Stuart Lancaster reacted with some indignance when it was mentioned by his Leicester counterpart Richard Wigglesworth that Leinster have deeper pockets than others. With much justification too; the central contracts help but he also made the very relevant point that most of the Leinster first team has come through the development pathways. If it’s been easier to retain them, well, that surely has to be a good thing? What team would not want to retain all its brightest stars if it could, who could rightfully begrudge a team doing so, having put in the groundwork to develop them.

But it is not just Leinster. All four provinces have unearthed gems over the past four years alone, all but guaranteeing Ireland will be just as good as now even when a current crop of internationals maybe about to retire. That speaks volumes for the efforts of clubs, provinces and national union in creating coherent, fair and solidly-financed pathways and professional entities.

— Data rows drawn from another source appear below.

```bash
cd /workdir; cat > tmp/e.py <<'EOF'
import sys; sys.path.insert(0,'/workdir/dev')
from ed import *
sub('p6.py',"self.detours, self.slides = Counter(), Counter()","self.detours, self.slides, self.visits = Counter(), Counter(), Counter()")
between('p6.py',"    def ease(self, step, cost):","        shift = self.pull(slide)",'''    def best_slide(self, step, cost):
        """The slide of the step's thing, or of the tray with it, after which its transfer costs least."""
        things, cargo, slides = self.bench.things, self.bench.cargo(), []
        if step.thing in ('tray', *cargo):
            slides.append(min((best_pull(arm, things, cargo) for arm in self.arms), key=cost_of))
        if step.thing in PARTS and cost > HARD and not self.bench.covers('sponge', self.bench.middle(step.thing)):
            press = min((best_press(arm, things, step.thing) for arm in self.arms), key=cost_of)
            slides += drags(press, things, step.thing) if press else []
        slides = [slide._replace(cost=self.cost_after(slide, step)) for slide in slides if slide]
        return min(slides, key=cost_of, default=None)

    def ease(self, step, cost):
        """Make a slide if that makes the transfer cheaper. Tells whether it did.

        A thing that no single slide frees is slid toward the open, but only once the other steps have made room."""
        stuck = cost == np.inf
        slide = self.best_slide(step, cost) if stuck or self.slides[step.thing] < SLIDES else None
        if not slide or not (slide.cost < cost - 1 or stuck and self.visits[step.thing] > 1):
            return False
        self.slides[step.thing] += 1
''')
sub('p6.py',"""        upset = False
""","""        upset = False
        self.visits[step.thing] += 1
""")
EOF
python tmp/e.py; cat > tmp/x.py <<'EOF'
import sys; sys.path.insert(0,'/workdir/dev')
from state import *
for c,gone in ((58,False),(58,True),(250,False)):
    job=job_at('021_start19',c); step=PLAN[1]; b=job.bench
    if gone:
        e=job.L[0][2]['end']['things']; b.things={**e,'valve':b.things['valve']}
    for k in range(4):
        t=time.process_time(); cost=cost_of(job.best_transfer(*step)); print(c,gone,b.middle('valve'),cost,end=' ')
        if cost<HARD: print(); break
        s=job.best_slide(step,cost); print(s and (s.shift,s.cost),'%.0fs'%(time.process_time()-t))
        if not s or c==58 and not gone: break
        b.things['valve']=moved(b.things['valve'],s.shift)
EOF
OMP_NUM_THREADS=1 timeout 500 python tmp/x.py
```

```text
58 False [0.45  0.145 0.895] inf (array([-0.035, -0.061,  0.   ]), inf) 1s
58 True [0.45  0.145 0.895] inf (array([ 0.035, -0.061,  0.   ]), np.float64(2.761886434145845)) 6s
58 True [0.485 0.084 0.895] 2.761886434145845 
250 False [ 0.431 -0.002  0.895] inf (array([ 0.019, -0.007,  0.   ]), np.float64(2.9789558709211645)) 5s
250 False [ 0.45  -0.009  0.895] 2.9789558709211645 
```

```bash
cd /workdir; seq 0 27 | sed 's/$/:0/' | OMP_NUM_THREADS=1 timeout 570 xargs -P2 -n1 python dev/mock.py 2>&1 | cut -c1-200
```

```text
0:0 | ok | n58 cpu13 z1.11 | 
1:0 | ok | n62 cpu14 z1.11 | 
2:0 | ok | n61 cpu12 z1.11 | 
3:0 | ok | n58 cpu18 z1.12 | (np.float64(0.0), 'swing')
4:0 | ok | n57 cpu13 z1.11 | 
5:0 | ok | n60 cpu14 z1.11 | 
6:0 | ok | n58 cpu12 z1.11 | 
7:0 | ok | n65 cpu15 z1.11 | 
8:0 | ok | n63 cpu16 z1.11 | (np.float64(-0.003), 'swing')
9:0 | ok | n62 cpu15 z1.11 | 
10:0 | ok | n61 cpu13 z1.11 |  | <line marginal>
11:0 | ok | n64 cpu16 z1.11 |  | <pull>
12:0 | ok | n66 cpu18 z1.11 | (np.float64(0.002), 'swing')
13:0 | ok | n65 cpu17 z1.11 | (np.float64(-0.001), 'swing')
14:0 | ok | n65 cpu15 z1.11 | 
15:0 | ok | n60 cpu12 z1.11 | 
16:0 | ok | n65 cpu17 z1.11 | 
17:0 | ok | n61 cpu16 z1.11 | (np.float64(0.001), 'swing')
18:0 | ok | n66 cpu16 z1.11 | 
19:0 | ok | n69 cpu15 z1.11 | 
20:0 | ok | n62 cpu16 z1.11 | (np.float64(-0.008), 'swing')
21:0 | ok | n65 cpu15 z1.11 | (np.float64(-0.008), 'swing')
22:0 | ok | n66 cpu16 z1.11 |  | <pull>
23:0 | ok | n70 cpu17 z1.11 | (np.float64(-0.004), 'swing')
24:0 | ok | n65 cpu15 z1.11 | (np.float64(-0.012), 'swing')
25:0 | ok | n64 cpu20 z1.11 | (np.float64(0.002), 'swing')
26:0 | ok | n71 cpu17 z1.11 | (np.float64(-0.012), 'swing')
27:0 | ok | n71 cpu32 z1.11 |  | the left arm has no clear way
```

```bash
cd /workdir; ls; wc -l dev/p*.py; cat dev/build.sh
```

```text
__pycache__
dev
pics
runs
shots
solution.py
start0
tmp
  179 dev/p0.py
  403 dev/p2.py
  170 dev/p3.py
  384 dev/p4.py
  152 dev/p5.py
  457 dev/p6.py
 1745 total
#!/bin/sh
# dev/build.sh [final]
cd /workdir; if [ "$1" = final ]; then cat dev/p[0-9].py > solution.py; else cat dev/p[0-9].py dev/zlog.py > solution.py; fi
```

As New Zealand did for a while, it would appear Ireland have a blueprint to be at least imitated, if not full-on emulated, by the rest of the home nations.

Why we should worry about Wayne

Loose Pass was once fortunate enough to get a 45-minute dose of one-on-one time with Wayne Smith, during which he spent about 44 minutes as an agog listener. Ideas, creativity, variations, new concepts tumbled forth from Smith’s active mind. It would be a rare day indeed when you would come away from a rugby chat with him without having something innovative to chew on.

So when he says he is unhappy with the direction the modern game is going, we should listen. His revelation that he had turned off a game because of the incessant advantages and interruptions, not to mention the endless same-same tactics echoes at least five occasions this season when Loose Pass has done similar. If his proffered solutions this time were a little wide of the mark, his identification of the staleness of some of the tactical thinking was not.

Not with a bang

Thing is, the Premiership this season was, for a long time, highly entertaining. But it petered out horribly, to the extent that the only jeopardy going on the last day was the race to finish eighth in an eleven-team league and thus qualify for Europe. Woo.

How many teams will it actually be next year? London Irish were late with wages, a sure sign that something is amiss even though subsequent noises have been reassuring. Newcastle continue to shed top assets at an unsustainable rate. The Premiership semi-finals have an uncomfortable air of predictability around them and English teams have, despite a healthy presence in the quarter-finals, hardly set the world on fire.

The Premiership itself is set to be superseded by both its French counterpart and the URC, which leaves English rugby in a deeply uncomfortable position.